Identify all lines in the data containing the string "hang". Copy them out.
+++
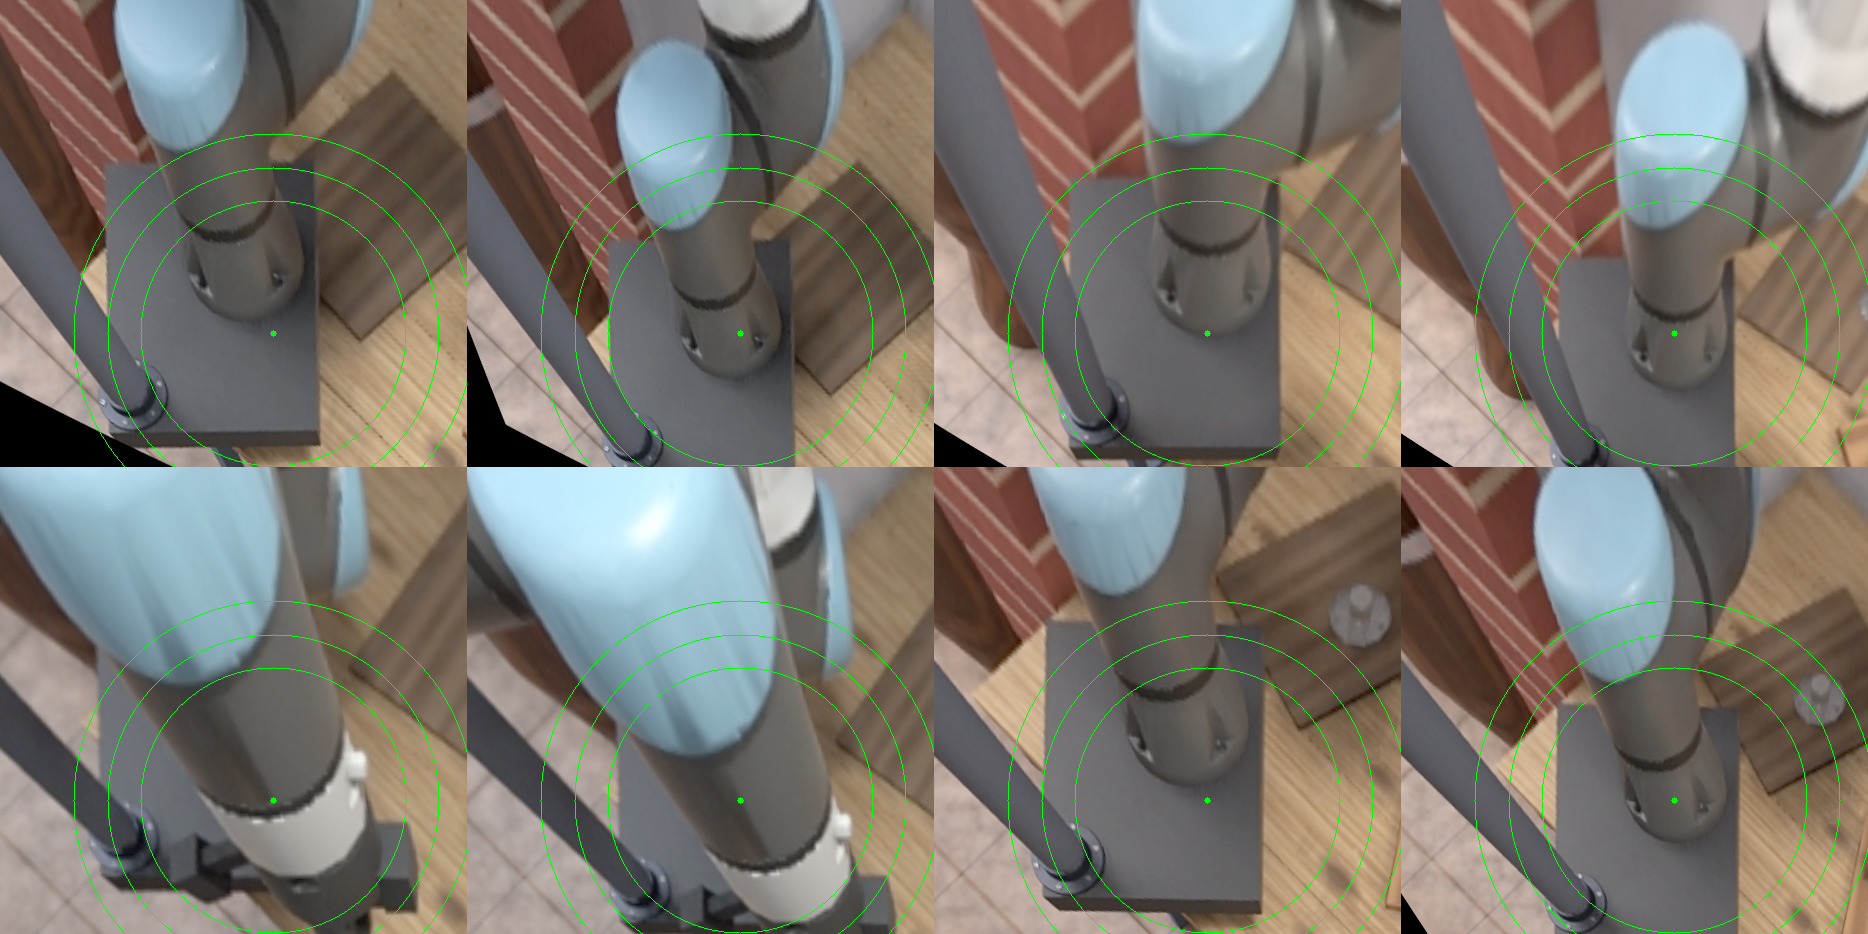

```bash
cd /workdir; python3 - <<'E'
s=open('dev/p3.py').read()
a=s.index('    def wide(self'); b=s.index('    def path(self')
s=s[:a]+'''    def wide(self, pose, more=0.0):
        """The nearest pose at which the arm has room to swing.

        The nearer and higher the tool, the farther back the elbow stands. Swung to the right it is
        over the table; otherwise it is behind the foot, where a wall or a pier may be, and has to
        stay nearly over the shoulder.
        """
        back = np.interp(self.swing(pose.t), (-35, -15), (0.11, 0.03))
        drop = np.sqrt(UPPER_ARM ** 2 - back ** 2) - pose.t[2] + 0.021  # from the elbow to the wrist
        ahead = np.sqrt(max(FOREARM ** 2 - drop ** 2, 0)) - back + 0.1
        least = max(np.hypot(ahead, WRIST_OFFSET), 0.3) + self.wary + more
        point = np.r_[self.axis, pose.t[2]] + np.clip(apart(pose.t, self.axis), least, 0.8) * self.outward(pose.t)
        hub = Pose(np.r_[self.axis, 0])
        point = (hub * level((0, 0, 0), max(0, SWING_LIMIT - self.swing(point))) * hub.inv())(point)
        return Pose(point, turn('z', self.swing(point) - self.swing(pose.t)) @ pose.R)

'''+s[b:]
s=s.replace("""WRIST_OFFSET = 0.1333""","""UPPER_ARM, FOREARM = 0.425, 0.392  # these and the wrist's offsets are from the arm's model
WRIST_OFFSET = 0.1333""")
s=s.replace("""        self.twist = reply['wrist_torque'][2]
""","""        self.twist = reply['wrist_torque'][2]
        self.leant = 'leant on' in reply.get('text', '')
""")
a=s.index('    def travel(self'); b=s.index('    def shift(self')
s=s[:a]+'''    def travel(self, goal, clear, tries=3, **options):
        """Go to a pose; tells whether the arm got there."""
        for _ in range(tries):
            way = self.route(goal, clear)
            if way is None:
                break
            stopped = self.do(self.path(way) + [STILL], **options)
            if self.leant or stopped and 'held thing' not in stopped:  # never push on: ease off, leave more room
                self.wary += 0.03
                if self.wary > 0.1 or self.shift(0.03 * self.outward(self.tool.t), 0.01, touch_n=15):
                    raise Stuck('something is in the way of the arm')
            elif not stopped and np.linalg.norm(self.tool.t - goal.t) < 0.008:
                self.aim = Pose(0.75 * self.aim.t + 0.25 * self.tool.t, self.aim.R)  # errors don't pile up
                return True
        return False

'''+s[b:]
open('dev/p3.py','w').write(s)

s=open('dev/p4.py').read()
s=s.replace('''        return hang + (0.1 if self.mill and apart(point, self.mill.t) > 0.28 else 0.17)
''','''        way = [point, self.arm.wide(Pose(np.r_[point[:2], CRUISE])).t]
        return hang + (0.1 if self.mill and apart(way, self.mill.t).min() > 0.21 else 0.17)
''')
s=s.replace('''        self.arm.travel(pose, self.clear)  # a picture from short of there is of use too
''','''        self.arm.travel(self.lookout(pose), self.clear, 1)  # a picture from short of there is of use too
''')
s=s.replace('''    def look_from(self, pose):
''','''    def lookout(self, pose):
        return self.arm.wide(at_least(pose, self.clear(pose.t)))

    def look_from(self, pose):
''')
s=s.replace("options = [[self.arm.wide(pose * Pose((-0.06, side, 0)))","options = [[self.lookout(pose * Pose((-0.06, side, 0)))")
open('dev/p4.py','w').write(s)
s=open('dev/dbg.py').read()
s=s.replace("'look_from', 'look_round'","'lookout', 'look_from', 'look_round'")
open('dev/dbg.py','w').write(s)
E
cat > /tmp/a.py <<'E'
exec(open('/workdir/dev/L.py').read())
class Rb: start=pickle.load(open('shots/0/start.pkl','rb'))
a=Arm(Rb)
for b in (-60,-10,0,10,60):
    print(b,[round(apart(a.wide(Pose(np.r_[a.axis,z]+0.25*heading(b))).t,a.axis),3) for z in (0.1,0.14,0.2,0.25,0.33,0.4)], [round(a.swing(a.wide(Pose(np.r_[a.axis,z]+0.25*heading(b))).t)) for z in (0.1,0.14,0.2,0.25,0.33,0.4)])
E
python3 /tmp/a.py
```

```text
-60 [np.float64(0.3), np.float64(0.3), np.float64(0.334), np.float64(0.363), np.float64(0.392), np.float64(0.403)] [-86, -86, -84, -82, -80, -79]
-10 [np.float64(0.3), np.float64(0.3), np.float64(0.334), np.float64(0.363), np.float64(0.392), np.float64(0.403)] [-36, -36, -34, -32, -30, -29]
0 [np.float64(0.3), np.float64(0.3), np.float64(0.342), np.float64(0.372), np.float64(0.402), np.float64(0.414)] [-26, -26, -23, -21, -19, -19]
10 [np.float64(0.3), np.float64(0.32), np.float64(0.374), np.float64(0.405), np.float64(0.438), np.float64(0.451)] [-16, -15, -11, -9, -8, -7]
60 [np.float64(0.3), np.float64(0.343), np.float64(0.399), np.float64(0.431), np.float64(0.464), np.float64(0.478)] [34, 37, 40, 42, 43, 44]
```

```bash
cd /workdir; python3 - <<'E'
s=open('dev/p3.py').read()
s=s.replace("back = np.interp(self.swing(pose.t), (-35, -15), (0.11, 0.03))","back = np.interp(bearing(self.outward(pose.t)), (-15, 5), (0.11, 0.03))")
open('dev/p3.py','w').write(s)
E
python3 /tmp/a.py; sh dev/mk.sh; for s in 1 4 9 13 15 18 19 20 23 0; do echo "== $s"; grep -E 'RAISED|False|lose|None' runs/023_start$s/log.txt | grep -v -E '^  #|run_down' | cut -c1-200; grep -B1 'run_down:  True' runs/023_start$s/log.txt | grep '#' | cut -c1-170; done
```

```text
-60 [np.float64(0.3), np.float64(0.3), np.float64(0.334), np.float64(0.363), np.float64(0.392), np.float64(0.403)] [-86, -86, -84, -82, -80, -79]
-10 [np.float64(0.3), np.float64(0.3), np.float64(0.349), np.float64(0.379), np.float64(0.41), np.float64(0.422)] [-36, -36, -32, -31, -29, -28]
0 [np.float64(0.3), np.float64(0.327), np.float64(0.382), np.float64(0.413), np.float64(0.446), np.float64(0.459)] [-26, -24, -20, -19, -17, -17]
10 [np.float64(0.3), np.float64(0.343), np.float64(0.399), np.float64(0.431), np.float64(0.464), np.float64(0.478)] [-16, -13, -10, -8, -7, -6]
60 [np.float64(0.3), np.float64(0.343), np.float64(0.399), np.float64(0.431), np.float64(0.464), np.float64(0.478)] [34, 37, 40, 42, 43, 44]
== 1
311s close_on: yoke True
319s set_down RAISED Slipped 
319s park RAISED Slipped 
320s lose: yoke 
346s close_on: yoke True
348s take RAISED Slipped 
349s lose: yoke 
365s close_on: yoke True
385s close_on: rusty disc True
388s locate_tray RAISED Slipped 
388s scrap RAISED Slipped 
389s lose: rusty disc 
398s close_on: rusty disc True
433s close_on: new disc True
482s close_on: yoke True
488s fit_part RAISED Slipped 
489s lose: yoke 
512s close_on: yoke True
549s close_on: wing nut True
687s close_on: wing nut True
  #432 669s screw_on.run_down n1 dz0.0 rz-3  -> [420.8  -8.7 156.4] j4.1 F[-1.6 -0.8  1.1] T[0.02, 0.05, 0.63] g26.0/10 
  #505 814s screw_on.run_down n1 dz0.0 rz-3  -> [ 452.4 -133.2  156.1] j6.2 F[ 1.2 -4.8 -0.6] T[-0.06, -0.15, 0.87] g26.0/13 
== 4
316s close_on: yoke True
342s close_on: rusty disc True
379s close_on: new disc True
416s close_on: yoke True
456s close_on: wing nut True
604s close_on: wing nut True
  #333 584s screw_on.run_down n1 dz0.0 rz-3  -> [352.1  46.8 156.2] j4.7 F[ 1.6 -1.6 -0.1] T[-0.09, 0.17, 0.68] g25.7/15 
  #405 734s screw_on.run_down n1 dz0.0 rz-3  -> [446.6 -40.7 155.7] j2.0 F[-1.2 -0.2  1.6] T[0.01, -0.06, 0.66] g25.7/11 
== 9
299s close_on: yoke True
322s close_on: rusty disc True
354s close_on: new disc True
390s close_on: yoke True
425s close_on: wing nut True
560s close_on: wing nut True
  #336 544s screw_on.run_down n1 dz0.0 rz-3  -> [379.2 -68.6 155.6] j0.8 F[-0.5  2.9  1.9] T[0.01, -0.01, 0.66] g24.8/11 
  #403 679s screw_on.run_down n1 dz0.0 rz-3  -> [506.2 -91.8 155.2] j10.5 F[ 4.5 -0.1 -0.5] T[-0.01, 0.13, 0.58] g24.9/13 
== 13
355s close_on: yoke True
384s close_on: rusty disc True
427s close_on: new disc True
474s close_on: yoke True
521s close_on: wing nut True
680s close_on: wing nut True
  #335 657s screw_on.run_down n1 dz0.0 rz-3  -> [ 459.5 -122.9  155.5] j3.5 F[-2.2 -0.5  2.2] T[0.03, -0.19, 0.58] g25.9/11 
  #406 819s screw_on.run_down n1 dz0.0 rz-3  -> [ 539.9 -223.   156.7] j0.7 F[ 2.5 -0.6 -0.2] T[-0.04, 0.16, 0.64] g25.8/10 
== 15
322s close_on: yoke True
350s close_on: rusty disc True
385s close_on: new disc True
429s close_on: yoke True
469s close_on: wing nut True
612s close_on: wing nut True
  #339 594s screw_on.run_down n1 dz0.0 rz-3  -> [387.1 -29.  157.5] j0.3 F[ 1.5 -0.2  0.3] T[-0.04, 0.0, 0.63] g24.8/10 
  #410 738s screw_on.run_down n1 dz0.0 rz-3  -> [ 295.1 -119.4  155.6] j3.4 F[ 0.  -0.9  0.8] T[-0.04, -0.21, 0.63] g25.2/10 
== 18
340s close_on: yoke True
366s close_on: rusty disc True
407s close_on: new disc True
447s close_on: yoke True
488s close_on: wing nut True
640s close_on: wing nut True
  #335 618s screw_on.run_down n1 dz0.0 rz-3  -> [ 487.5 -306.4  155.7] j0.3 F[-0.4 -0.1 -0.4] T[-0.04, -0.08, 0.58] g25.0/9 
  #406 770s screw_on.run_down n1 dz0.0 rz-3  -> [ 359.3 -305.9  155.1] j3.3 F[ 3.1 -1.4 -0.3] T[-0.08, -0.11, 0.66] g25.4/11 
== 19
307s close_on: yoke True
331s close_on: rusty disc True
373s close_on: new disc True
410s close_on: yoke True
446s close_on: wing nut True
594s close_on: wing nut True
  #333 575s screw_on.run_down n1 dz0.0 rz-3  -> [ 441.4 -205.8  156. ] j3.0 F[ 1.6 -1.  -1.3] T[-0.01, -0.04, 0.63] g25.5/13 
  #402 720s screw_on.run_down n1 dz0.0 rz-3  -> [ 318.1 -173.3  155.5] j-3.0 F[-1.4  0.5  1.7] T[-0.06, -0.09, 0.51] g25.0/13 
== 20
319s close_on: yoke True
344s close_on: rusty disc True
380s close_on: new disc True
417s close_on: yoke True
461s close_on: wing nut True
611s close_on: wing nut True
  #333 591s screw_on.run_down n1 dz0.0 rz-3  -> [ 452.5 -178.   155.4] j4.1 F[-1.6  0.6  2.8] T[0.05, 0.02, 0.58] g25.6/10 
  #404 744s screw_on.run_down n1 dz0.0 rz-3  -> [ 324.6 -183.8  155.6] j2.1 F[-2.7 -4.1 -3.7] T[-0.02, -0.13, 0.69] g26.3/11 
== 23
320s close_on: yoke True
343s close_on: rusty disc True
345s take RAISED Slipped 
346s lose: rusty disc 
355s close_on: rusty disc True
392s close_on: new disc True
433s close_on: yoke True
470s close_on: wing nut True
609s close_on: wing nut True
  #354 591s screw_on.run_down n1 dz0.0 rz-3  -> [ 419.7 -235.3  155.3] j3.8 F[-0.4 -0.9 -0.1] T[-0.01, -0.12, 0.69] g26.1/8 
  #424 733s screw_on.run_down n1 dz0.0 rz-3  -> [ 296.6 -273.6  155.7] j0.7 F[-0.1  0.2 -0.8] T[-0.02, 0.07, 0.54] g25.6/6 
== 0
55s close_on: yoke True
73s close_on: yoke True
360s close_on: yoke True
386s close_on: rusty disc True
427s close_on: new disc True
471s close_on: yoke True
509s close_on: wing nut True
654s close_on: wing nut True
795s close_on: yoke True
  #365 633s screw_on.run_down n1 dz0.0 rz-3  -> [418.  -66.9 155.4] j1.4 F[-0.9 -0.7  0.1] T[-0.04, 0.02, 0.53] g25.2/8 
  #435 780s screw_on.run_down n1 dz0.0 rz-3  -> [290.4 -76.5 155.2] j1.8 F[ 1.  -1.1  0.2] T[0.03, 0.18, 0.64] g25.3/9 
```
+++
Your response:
s=s.replace('''        return hang + (0.1 if self.mill and apart(point, self.mill.t) > 0.28 else 0.17)
        return hang + (0.1 if self.mill and apart(way, self.mill.t).min() > 0.21 else 0.17)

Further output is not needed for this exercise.